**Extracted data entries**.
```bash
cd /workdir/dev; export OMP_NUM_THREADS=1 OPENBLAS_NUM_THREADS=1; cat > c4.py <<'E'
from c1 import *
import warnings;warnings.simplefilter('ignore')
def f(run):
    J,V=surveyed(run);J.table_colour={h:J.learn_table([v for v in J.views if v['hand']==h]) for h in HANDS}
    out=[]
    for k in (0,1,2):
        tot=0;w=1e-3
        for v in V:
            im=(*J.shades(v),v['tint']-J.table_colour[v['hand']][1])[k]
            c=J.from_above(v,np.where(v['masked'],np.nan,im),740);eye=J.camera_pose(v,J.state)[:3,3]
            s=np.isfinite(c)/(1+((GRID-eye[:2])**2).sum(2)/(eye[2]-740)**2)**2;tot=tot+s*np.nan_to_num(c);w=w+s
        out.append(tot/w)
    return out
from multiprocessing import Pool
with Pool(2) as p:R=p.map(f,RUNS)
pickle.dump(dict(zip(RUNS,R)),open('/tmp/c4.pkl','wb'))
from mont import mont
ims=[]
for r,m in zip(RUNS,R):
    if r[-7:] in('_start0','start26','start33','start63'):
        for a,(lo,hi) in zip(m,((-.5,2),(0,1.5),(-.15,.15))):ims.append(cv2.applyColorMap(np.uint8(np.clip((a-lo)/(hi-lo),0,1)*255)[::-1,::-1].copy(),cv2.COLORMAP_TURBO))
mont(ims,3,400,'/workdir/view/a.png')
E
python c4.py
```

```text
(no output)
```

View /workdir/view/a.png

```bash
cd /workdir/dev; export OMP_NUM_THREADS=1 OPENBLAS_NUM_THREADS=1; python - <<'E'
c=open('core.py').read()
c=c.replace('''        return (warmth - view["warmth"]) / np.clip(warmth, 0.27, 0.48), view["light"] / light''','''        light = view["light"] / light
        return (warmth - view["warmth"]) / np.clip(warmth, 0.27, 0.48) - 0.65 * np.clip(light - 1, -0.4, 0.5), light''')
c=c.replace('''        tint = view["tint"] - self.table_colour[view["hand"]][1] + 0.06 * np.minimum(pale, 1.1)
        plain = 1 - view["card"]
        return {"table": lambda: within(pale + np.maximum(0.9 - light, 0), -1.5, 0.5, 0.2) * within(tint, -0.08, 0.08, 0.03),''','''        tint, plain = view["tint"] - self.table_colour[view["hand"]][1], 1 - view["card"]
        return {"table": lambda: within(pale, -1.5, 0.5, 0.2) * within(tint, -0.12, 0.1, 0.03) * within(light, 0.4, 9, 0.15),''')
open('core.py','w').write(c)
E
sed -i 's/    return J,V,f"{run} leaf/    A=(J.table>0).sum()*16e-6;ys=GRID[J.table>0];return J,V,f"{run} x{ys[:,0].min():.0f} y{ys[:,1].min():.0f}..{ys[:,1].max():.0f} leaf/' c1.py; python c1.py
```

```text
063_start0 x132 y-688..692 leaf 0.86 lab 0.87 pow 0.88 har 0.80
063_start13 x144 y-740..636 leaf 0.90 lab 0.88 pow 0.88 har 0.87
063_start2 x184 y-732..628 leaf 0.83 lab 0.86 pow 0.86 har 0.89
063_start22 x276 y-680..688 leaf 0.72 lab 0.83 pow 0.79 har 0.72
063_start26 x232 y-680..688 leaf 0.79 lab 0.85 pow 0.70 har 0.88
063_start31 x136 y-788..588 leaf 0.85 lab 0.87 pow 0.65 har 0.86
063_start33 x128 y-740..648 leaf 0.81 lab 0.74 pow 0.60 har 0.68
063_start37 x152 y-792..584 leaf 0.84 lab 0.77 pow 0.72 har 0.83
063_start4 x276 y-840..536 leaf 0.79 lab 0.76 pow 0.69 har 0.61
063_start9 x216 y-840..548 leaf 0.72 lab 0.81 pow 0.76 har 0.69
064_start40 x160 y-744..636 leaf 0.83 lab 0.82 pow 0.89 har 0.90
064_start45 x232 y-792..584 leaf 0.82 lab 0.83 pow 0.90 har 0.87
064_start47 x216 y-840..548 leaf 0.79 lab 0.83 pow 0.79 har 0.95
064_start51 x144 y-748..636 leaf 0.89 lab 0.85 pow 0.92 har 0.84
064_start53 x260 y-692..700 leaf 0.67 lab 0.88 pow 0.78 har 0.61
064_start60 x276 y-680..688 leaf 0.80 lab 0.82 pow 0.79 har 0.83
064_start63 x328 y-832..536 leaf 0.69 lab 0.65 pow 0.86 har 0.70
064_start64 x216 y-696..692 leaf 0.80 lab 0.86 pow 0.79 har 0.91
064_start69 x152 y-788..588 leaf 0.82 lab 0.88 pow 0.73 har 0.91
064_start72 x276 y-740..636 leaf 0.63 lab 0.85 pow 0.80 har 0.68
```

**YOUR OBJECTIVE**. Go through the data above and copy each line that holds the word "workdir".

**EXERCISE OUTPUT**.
cd /workdir/dev; export OMP_NUM_THREADS=1 OPENBLAS_NUM_THREADS=1; cat > c4.py <<'E'
mont(ims,3,400,'/workdir/view/a.png')
View /workdir/view/a.png
cd /workdir/dev; export OMP_NUM_THREADS=1 OPENBLAS_NUM_THREADS=1; python - <<'E'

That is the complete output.